Concurrently, PLAY exfiltrated 2.1 TB of sensitive HR records from Alcott and 890 GB of financial transaction data from First Federal, according to their dark web leak portal.
The ransomware’s kill chain included disabling endpoint protection via registry edits (e.g., DisableAntiSpyware
DWORD modifications) and deleting Volume Shadow Copies to prevent recovery.
Coordination with DPRK-Aligned Threat Actors
Forensic artifacts from recent attacks, including shared command-and-control (C2) infrastructure at 68.235.184[.]54 and the use of DPRK-linked Mimidatz credential dumpers, corroborate PLAY’s ties to North Korean APT groups like Kimsuky.
This relationship enables resource pooling for high-impact attacks, particularly against entities with cyber insurance policies that increase the likelihood of ransom payments.
Implications for Targeted Sectors
Alcott HR’s breach exposes Personally Identifiable Information (PII) for 214,000 employees across client organizations, violating GDPR and CCPA compliance mandates.
First Federal’s compromise risks SWIFT transaction records and account details, potentially triggering FINRA penalties and liquidity crises if customer confidence erodes.
PLAY’s scheduled March 1 leak coincides with quarterly financial reporting deadlines, maximizing pressure on victims to negotiate.
Geopolitical Motivations
The dual targeting of HR and financial firms aligns with DPRK’s strategic priorities to acquire foreign currency through ransomware and disrupt Western economic infrastructure. Blockchain analysis reveals that 43% of PLAY’s ransom payments since 2023 were laundered through mixers linked to Lazarus Group wallets.
Mitigation Strategies and Industry Response
CISA has reissued alerts urging immediate patching of Fortinet VPNs and Microsoft Exchange servers vulnerable to ProxyNotShell (CVE-2022-41040) and OWASSRF (CVE-2022-41080) exploits used in PLAY’s reconnaissance phase.
Network segmentation between VPN gateways and domain controllers is recommended to contain credential harvesting.
Enhanced Monitoring and Backups
FalconFeedsio, restored after a January 2024 compromise, continues tracking PLAY’s leak site activity, noting a 17% increase in financial sector targeting since Q4 2024.
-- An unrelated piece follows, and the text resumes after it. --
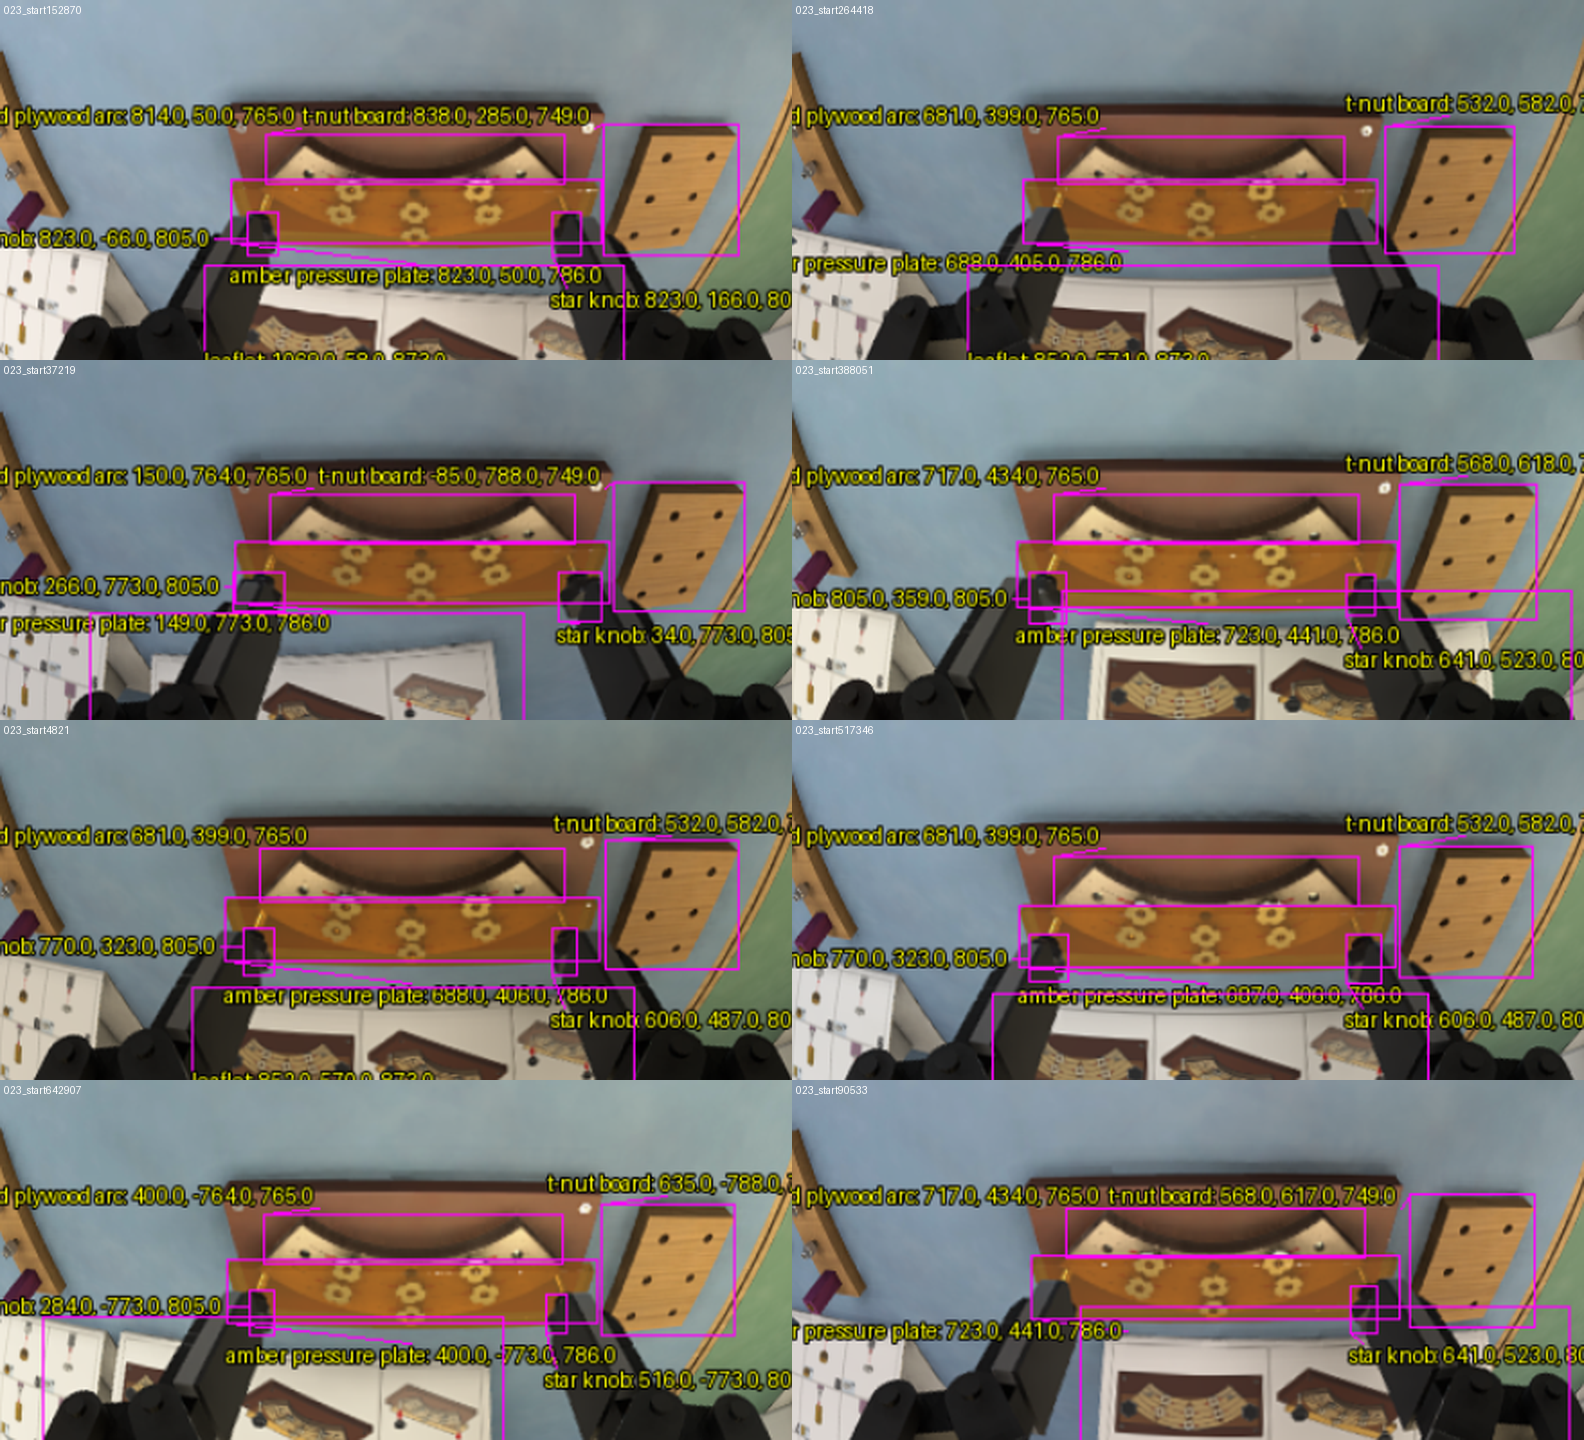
Organizations are advised to implement immutable backups with 3-2-1 redundancy and conduct weekly restoration drills to ensure resilience against encryption attacks.
As the March 1 deadline approaches, the FBI’s Cyber Division is coordinating with FS-ISAC to disseminate IOCs from recent campaigns, including ransomware binary hashes (e.g., SHA-256: a1b3c7…) and malicious IPs.
However, PLAY’s evolving tactics underscore the necessity for real-time threat intelligence integration and zero-trust architectures to combat one of 2025’s most formidable ransomware threats.